Over and above intuitive concerns on treatment appropriateness (Schmidt et al., 2015), it is worth noting that ongoing AP treatment in CHR-P could possibly mitigate the initial clinical presentation and modulate the later outcome trajectory thereby blurring prognostic estimates and predictive modeling. Indeed, CHR-P adolescents being already treated with antipsychotics at baseline might surreptitiously be equated to all other antipsychotics-naive CHR-P, while they are actually an antipsychotic-attenuated first-episode psychosis (Raballo, Poletti, & Preti, 2020). Conversely, CHR-P undergoing incident AP treatment may not reach the formal psychometric threshold for psychosis at follow-up (because of the ongoing treatment), yet their ascription to the ‘non-converters’ group together with medication-naive CHR-P individuals is questionable for the same reason why the same body temperature (e.g. 98.6 F or 37 C) has a different clinical meaning depending on whether or not they are undergoing anti-pyretic treatment (e.g. paracetamol). The magnitude of this systematically overlooked confounder in mainstream CHR-P literature (Raballo, Poletti, & Preti, 2020) reverberates in current prognostic estimates of longitudinal trajectories and reduces the precision of contemporary prediction models. Indeed, in the original UHR model (i.e. the conceptual and operational precursor of CHR-P), the prescription of antipsychotics was considered a functional equivalent of transition to psychosis. This is because, in common clinical practice, such therapeutic decision in individuals at putative risk for psychosis indicates that the treating staff has identified a mental state in urgent need of AP treatment (Yung et al., 2003). Precisely for the same reason, the start of the first antipsychotic treatment is typically considered the end point of the duration of untreated psychosis (DUP).

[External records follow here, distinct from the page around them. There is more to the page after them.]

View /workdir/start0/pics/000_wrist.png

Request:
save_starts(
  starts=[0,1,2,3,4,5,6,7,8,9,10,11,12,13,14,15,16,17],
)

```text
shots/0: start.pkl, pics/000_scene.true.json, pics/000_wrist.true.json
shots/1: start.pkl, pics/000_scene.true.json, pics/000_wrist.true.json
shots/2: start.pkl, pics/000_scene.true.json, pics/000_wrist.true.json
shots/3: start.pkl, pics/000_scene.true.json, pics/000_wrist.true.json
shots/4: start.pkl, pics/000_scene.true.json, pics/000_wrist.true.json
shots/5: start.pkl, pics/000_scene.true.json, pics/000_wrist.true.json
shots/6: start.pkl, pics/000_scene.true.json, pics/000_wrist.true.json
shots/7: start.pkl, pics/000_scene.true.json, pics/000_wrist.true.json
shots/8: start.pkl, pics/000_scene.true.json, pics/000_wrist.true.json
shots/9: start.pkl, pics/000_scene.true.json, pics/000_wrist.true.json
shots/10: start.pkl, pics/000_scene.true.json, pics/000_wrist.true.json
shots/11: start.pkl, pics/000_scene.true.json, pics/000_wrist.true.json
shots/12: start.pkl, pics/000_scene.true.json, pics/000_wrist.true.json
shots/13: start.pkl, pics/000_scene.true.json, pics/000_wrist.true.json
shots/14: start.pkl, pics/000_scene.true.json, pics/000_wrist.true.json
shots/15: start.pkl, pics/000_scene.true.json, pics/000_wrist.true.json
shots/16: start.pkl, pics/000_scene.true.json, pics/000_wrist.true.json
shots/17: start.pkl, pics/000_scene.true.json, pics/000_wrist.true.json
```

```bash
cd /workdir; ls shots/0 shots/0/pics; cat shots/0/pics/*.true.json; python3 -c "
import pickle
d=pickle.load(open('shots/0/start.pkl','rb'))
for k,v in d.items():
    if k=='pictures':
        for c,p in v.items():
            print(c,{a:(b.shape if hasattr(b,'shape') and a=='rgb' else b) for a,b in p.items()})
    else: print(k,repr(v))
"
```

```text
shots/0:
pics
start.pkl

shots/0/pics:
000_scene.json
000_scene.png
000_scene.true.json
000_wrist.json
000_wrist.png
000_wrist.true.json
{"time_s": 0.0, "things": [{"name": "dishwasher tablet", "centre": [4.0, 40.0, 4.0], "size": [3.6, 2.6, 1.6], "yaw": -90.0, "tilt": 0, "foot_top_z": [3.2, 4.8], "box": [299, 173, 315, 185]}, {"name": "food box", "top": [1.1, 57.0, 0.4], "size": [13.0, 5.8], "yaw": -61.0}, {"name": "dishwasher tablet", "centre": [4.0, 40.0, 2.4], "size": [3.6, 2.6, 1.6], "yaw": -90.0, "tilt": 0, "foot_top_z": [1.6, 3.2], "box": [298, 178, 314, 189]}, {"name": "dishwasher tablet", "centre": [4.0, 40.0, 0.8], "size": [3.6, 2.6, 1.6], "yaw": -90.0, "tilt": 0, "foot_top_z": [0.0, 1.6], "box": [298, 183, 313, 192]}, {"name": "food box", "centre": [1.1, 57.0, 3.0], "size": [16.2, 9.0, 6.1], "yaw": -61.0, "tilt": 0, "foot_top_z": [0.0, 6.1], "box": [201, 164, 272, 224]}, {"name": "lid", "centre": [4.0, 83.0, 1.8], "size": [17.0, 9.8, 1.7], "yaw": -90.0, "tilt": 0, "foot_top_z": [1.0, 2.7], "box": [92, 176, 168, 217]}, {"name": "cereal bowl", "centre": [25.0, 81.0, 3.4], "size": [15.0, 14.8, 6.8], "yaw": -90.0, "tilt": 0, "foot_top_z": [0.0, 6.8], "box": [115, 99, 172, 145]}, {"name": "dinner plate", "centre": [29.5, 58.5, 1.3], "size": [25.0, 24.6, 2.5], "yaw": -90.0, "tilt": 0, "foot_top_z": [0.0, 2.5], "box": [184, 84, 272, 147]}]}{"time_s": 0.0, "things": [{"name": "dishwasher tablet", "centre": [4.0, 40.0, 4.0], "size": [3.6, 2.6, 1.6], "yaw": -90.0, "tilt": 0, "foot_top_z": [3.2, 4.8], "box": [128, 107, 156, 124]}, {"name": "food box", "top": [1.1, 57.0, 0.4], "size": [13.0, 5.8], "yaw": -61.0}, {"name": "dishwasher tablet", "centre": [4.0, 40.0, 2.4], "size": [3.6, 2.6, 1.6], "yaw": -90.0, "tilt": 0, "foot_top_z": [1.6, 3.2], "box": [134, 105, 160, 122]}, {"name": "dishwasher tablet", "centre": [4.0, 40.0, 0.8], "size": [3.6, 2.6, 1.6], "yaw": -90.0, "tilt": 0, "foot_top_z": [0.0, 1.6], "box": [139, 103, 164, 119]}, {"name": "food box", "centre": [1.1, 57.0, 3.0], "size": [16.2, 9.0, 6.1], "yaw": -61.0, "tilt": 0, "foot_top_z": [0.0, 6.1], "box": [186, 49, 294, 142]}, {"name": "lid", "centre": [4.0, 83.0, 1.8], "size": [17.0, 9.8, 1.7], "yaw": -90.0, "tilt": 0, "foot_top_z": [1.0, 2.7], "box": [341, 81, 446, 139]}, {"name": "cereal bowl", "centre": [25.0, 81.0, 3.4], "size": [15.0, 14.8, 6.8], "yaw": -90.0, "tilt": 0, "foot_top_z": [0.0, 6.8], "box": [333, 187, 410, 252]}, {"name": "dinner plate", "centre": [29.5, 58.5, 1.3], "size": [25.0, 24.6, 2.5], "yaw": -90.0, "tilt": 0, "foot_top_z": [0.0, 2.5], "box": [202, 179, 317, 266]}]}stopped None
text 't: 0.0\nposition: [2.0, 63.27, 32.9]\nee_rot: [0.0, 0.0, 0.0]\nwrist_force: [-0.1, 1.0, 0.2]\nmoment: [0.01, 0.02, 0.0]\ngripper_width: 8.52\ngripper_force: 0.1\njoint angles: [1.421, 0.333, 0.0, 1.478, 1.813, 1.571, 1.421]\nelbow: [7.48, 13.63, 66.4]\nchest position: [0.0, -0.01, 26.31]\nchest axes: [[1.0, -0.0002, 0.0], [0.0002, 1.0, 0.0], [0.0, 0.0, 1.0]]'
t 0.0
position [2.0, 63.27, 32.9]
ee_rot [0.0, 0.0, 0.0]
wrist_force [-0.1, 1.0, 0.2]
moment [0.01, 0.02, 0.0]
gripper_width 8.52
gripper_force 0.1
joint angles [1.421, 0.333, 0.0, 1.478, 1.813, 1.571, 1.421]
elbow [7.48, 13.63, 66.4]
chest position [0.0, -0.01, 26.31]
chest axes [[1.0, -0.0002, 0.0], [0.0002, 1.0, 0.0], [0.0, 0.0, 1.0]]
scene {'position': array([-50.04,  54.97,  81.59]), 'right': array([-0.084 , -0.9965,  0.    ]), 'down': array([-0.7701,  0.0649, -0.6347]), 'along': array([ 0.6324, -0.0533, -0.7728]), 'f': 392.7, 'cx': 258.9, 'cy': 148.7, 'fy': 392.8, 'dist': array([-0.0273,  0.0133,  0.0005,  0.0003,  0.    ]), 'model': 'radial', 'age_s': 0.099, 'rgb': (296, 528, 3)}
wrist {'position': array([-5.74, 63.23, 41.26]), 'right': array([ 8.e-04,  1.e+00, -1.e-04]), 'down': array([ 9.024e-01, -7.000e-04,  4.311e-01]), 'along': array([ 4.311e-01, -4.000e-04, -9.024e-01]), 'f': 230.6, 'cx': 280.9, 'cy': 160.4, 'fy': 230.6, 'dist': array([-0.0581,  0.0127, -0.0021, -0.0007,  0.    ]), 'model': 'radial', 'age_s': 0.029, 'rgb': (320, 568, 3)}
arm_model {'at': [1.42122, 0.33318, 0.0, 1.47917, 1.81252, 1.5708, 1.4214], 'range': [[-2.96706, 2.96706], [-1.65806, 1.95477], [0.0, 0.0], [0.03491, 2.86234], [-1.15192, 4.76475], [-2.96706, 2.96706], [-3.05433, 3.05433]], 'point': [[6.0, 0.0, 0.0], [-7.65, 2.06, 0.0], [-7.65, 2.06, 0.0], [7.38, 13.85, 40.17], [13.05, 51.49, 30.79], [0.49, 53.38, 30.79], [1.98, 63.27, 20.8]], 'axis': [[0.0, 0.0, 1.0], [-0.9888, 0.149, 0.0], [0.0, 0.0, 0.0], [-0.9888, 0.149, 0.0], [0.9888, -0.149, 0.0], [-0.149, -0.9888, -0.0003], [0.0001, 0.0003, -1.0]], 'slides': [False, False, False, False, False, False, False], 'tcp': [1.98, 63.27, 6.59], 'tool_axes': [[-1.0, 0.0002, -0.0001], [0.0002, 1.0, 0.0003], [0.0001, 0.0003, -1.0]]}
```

From this perspective, to make a necessary step forward toward precision psychiatry in the field of early detection in child and adolescent psychiatry, we suggest that (a) those individuals already under ongoing antipsychotic medication at the moment of CHR-P evaluation should be considered as a separate risk group from AP-naïve ones; (b) antipsychotic medication after CHR-P diagnosis should be regarded as a functional equivalent of transition to psychosis (i.e. a mental state requiring urgent AP treatment) even when positive symptoms remain below the psychometric severity threshold. Finally, a more detailed reporting about antipsychotic treatment at baseline and follow-up is recommendable to increase transparency in the field.

Conclusions

The CHR-P construct and its overarching clinical staging framework are embracing the childhood and adolescent years as well as early adulthood; however, the majority of empirical research (and service implementation) has been relatively circumscribed to adult populations. In recent years, child and adolescent psychiatry has gradually accumulated sufficient evidence for implementing appropriate early detection strategies in this age group and to gain the primary recognition it deserves within the broader field of early detection in psychiatry. Indeed, psychosis generally does not arise out of the blue but involves progressive changes in personality, interpersonal functioning, and quality of life deeply intertwined with developmental milestones. Therefore, age-appropriate early detection strategies are essential to minimize unmet need, correct idiosyncratic referral pathways, and mitigate delayed, inappropriate treatment and duration of untreated psychosis with associated biopsychosocial consequences. CHR-P adolescents (as well as their parents) suffer from a comprehensive and pervasive reduction of their psychosocial well-being which requires appropriate individual and family support independently of the risk of developing overt positive symptoms (i.e. the current standard definition for first-episode psychosis).